The work is one of the most Cézannian in his ouvre. This is most apparent in the perspective, which flips receeding surfaces up toward the viewer as Cézanne liked to do (thus inspiring Cubism). I would invite a comparison of the curtains to the ones in this Cézanne watercolor; they have been handled with architectural force that recalls the older master's attempt to apply the petit-tache technique of Impressionism in a manner that reinforced form instead of breaking it up, like Monet did. The landscape in the window - a favorite device of his mentor, Bonnard - has been brought to a high key, recalling Cézanne's efforts at the same thing, including the canvases with surprisingly open but wholly functional areas of white space.

Balthus once characterized Leger as an idiot, and it's not hard to see why: even Leger at his most elegant doesn't match the grace of the simplified forms in this Balthus. The spatial idea is similar, however, reducing the form down to geometry and flattening it into the picture plane. Three years after the above Leger was painted, Balthus beat him at his own game.

Balthus wasn't interested in achieving Matisse's fluidity - he had studied Piero too long to give up solid mass - but this work is a clear homage to his Nice cycle. Paintings like this one seem to be direct inspirations.

It even has the erotic charge going on: look where the corner of the table is pointing.

In conclusion, this painting is badass, and if someone buys it for me, I'll do something really, really nice for them.




April 30, 2004, 7:07 PM

While the Balthus is indeed lovely, the price tag reflects the generalized absurdity and ridiculous inflation of art prices for big names (which does not necessarily mean big talents). If Tyler Green wants something "naughtier," he can easily get work that makes Balthus look positively puritanical for considerably less money--the stuff is everywhere.
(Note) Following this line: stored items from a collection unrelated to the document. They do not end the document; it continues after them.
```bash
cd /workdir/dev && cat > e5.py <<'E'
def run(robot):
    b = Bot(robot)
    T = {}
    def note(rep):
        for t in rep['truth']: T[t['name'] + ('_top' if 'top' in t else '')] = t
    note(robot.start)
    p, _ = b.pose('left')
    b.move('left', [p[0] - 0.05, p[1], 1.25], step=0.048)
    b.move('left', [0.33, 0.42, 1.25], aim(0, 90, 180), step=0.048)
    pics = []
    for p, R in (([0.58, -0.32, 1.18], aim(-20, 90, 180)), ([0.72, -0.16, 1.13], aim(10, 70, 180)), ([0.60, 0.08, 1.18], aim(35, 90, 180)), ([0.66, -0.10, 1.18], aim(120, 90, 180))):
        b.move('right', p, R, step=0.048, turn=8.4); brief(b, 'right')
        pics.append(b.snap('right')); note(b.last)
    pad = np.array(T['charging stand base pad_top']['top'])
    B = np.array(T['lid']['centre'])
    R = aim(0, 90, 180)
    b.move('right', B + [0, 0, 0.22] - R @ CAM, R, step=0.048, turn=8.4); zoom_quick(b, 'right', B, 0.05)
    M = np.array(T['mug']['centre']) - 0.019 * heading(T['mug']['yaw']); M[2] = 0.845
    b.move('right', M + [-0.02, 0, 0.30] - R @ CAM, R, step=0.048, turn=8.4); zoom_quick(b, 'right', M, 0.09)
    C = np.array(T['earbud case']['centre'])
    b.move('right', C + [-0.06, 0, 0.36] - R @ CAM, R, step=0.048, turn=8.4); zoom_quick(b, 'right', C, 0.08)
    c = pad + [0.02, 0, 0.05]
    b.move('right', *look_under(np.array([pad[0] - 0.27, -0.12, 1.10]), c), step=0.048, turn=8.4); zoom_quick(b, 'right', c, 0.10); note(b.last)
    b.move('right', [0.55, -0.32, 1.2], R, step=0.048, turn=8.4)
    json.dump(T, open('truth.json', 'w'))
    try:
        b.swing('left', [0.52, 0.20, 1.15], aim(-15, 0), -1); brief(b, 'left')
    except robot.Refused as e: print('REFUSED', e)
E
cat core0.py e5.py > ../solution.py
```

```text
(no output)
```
As for Leger, the piece you link looks like Warhol knocking off Picasso, and the word elegant scarcely comes to mind. It's rather clunky, heavy-handed, and looks like very 1930's "proletarian" stuff (although it's from 1956, which shows how little Leger evolved). At various recent high-end art fairs, he was ubiquitous, like Dubuffet. In both cases, more is less.


Tyler Green

May 2, 2004, 5:00 PM

I agree with everything you say... although I see less Bonnard out the window than you do perhaps (Bonnard's gardens were lush rainforest plots oddly dropped into the middle of France). My point, delivered in shorthand so short as to be practically impossible to see, let alone grasp, was that if you're going to drop $6M on a Balthus, you really should wait for a better or more iconic one. (Not that anyone asked me, of course.)